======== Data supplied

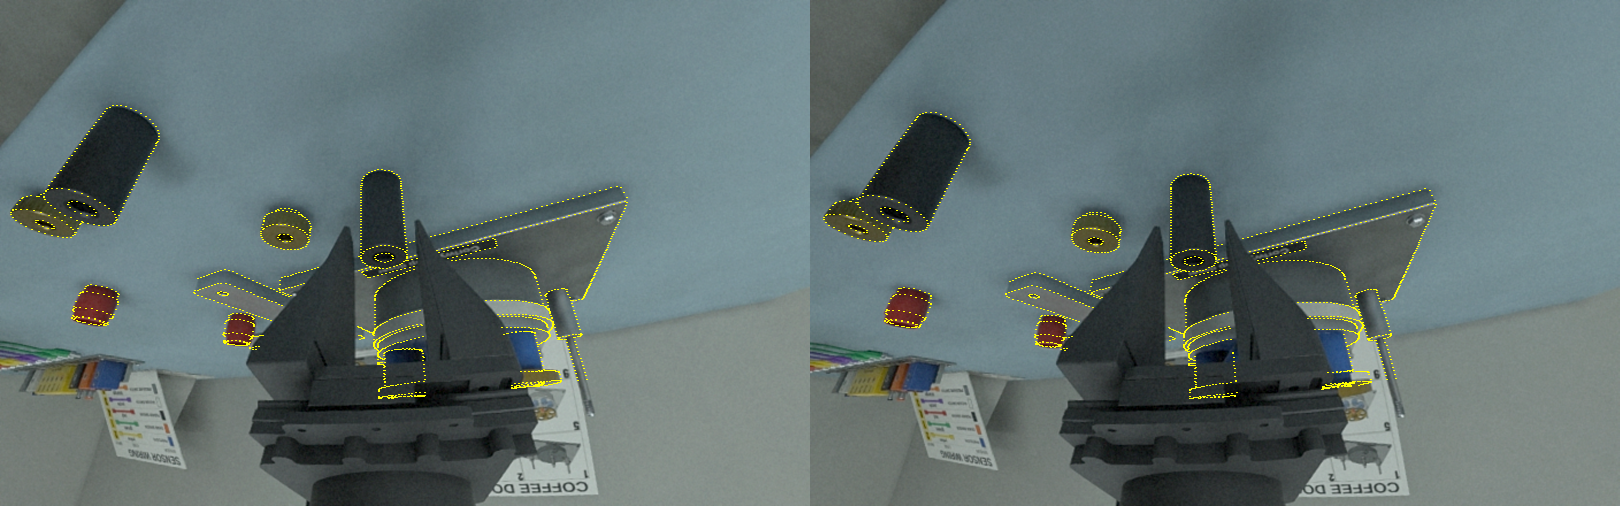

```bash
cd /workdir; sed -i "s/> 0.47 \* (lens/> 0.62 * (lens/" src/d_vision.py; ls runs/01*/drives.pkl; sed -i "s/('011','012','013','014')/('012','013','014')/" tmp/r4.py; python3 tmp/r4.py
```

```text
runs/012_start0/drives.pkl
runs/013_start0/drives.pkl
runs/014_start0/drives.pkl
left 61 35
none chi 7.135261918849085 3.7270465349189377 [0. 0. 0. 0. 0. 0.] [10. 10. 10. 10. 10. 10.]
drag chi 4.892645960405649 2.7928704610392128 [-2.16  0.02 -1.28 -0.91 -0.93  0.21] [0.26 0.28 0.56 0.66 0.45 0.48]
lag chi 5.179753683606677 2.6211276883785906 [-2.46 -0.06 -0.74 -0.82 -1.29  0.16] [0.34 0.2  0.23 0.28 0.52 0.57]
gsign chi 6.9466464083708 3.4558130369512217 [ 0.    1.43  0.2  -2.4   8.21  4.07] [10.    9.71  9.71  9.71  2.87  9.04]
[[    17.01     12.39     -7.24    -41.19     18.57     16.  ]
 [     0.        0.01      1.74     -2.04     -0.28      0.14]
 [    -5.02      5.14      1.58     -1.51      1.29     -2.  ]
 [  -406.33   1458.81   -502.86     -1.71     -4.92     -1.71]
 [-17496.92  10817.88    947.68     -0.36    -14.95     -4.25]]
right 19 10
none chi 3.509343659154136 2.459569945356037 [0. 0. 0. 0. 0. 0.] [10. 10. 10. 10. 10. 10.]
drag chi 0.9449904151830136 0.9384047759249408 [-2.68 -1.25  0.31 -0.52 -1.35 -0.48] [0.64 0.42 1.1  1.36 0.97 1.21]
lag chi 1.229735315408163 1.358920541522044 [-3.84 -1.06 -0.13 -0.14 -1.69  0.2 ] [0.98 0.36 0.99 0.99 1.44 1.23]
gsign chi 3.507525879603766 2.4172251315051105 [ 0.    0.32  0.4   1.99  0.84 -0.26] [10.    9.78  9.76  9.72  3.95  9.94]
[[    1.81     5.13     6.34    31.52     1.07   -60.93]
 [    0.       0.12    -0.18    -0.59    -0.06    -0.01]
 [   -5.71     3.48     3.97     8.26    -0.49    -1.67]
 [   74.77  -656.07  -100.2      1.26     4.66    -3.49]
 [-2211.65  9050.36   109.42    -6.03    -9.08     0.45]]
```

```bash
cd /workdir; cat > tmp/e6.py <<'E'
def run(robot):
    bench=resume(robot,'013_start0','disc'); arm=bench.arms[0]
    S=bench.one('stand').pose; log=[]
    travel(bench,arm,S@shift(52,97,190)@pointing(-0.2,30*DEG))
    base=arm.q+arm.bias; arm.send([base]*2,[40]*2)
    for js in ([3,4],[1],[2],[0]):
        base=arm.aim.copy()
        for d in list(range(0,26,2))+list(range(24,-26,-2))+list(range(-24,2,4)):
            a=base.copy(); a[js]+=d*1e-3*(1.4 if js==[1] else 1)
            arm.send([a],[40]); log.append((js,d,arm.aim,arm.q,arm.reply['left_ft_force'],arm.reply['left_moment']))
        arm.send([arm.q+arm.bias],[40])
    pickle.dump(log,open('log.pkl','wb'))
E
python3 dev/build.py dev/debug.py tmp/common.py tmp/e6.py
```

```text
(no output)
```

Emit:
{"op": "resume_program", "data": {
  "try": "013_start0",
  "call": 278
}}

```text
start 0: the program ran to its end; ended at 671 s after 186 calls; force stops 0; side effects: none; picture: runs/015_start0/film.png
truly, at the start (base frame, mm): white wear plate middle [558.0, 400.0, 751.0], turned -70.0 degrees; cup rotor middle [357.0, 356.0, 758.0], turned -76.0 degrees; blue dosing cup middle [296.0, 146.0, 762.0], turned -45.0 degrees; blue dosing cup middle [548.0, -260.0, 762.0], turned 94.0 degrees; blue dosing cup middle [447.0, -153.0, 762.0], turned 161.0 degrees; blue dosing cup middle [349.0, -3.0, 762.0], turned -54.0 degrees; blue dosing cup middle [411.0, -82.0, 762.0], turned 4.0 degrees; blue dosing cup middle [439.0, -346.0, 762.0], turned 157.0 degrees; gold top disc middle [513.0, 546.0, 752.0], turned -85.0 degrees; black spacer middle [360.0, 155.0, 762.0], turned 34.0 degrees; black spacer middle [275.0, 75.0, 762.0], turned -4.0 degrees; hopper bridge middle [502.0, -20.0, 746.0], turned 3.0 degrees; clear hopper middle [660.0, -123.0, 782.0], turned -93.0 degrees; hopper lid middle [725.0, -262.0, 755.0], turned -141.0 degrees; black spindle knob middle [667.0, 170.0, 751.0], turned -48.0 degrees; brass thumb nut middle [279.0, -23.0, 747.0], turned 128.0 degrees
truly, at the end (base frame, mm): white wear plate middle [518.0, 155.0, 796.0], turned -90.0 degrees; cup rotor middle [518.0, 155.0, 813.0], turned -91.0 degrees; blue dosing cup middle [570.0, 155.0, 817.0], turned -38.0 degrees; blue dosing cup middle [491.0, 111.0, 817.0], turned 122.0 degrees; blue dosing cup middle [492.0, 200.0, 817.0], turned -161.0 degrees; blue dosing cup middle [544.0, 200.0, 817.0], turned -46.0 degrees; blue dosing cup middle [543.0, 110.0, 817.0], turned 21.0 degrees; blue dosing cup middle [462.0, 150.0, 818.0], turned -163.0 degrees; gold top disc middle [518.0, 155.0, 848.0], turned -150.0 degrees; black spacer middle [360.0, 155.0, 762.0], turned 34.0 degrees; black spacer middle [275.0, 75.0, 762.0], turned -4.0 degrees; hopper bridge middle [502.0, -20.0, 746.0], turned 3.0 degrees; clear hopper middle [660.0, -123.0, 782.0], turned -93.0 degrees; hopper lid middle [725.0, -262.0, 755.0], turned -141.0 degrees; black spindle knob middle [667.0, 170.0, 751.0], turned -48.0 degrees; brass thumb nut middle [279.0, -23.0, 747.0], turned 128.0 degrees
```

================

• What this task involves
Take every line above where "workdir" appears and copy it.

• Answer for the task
cd /workdir; sed -i "s/> 0.47 \* (lens/> 0.62 * (lens/" src/d_vision.py; ls runs/01*/drives.pkl; sed -i "s/('011','012','013','014')/('012','013','014')/" tmp/r4.py; python3 tmp/r4.py
cd /workdir; cat > tmp/e6.py <<'E'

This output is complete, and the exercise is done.